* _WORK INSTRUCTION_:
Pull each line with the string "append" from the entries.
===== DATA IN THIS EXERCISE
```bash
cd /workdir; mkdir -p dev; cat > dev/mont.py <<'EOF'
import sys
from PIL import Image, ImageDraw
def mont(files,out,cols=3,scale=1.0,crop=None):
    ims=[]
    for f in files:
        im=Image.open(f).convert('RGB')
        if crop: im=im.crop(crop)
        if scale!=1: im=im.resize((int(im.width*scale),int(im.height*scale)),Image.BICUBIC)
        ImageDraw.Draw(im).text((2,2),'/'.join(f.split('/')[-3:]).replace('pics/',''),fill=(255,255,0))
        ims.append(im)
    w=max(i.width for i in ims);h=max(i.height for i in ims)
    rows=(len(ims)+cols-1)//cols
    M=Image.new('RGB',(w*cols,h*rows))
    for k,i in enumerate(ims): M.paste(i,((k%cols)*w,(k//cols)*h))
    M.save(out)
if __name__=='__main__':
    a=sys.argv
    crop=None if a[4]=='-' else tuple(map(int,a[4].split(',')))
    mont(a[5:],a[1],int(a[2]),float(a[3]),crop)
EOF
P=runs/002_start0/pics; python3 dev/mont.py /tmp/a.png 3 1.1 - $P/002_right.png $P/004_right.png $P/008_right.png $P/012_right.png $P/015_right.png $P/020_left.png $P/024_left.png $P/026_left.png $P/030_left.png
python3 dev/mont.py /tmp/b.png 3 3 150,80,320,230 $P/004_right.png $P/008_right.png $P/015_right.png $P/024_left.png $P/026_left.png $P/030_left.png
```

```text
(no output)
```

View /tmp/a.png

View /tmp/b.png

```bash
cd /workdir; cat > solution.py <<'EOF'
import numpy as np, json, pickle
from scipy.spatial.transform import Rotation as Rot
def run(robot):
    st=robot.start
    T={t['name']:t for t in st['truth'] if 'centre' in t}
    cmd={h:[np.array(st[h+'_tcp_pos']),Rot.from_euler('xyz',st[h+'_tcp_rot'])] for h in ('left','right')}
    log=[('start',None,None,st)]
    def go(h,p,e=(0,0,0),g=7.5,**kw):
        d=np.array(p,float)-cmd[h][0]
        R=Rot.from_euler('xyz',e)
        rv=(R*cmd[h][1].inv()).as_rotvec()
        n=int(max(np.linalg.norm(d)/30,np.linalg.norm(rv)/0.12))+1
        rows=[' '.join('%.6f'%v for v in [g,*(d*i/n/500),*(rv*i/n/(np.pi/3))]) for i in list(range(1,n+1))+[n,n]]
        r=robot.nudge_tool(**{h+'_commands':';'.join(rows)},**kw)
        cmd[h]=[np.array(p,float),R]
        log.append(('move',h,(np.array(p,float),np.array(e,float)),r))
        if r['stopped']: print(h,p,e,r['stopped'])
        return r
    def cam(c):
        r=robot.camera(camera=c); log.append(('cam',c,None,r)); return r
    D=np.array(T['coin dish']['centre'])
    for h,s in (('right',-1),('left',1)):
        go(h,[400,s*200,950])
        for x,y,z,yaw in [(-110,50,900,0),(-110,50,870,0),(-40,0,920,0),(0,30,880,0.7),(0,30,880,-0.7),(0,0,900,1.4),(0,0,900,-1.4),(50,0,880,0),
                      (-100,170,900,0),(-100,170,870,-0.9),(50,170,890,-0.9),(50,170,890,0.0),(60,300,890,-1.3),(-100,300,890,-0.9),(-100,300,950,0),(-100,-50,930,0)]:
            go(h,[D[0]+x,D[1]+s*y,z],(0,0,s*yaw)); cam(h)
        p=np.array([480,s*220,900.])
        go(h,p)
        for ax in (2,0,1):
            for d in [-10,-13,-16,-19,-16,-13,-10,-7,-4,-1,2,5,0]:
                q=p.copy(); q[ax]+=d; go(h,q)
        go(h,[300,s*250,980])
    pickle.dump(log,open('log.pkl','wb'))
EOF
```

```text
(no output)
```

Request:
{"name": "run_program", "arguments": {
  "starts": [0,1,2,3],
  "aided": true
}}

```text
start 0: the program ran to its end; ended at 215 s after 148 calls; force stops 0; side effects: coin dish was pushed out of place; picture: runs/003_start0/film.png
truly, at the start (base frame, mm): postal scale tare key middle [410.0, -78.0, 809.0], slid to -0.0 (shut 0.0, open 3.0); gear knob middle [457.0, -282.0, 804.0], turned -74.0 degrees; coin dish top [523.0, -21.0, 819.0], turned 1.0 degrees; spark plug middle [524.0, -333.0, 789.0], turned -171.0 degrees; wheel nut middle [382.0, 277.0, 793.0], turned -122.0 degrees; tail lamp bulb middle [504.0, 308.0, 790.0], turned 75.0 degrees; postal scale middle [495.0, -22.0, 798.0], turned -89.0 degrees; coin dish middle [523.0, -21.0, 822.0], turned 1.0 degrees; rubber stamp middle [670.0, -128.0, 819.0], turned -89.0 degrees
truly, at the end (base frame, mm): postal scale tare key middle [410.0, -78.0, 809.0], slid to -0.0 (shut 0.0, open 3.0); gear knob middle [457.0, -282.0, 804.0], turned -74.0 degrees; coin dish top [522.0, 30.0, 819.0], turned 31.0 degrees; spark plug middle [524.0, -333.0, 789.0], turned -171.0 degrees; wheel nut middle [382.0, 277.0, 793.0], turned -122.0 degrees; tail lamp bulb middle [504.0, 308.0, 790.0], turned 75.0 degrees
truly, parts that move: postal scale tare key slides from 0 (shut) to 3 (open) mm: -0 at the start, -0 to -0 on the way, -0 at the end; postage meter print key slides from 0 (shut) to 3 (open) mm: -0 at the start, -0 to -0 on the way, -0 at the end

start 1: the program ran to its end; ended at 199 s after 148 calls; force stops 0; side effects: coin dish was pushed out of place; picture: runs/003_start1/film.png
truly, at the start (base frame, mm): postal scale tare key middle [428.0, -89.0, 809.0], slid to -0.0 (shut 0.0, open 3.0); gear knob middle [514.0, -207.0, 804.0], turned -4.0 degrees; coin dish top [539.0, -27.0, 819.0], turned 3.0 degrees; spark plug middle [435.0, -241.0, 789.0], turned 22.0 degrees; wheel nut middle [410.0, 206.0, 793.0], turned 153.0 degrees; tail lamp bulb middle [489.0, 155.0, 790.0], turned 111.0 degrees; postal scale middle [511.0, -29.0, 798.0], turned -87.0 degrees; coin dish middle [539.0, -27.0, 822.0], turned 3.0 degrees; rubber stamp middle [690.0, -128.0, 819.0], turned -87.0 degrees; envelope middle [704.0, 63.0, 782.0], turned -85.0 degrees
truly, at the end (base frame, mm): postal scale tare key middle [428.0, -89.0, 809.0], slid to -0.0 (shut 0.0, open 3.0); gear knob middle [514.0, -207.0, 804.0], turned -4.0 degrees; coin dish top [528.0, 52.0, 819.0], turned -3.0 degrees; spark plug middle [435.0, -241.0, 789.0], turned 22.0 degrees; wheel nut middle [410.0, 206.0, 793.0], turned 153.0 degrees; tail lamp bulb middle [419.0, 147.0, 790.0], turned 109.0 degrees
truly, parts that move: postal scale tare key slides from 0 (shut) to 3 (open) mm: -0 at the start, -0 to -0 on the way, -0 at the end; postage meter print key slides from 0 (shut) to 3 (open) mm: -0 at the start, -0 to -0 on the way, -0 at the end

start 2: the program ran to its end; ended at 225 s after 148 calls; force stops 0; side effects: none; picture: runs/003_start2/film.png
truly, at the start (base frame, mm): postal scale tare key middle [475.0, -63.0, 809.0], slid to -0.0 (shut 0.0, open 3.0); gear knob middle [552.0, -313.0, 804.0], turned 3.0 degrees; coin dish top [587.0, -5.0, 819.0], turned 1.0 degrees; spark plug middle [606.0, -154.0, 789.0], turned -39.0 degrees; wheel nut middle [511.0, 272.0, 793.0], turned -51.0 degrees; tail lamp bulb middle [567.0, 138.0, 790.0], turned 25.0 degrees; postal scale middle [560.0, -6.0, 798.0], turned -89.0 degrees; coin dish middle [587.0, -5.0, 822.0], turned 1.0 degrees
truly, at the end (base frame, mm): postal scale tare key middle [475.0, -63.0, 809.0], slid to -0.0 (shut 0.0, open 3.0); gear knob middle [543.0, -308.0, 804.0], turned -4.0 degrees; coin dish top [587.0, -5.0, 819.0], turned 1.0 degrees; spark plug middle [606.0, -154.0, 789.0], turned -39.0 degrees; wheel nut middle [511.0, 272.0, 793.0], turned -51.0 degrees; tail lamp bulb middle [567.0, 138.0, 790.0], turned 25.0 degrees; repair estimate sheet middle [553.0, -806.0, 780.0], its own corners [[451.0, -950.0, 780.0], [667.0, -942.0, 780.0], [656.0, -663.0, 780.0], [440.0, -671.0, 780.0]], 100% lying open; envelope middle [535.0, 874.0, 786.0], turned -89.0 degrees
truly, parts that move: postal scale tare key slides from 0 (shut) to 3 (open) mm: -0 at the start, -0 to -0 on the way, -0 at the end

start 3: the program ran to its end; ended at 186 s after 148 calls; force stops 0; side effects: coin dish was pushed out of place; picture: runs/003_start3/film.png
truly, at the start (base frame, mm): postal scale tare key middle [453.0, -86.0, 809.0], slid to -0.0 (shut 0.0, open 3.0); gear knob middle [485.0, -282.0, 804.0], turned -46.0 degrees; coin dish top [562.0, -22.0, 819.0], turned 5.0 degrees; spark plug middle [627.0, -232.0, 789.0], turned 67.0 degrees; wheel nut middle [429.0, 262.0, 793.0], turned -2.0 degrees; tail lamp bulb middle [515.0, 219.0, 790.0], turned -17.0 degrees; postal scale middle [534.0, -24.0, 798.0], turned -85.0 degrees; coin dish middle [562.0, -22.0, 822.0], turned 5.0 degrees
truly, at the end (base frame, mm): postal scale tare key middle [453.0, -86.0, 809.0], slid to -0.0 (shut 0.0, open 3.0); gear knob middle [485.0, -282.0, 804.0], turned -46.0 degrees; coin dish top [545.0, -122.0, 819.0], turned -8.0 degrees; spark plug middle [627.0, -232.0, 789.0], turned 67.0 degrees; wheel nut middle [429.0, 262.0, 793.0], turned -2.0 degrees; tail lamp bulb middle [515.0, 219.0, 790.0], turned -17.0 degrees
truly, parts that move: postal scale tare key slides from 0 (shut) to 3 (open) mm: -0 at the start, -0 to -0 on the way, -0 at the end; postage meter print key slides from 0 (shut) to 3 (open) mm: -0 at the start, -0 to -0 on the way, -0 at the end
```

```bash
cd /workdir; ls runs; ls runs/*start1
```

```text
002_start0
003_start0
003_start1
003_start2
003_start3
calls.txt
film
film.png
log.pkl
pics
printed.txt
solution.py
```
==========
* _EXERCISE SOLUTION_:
        ims.append(im)
        log.append(('move',h,(np.array(p,float),np.array(e,float)),r))
        r=robot.camera(camera=c); log.append(('cam',c,None,r)); return r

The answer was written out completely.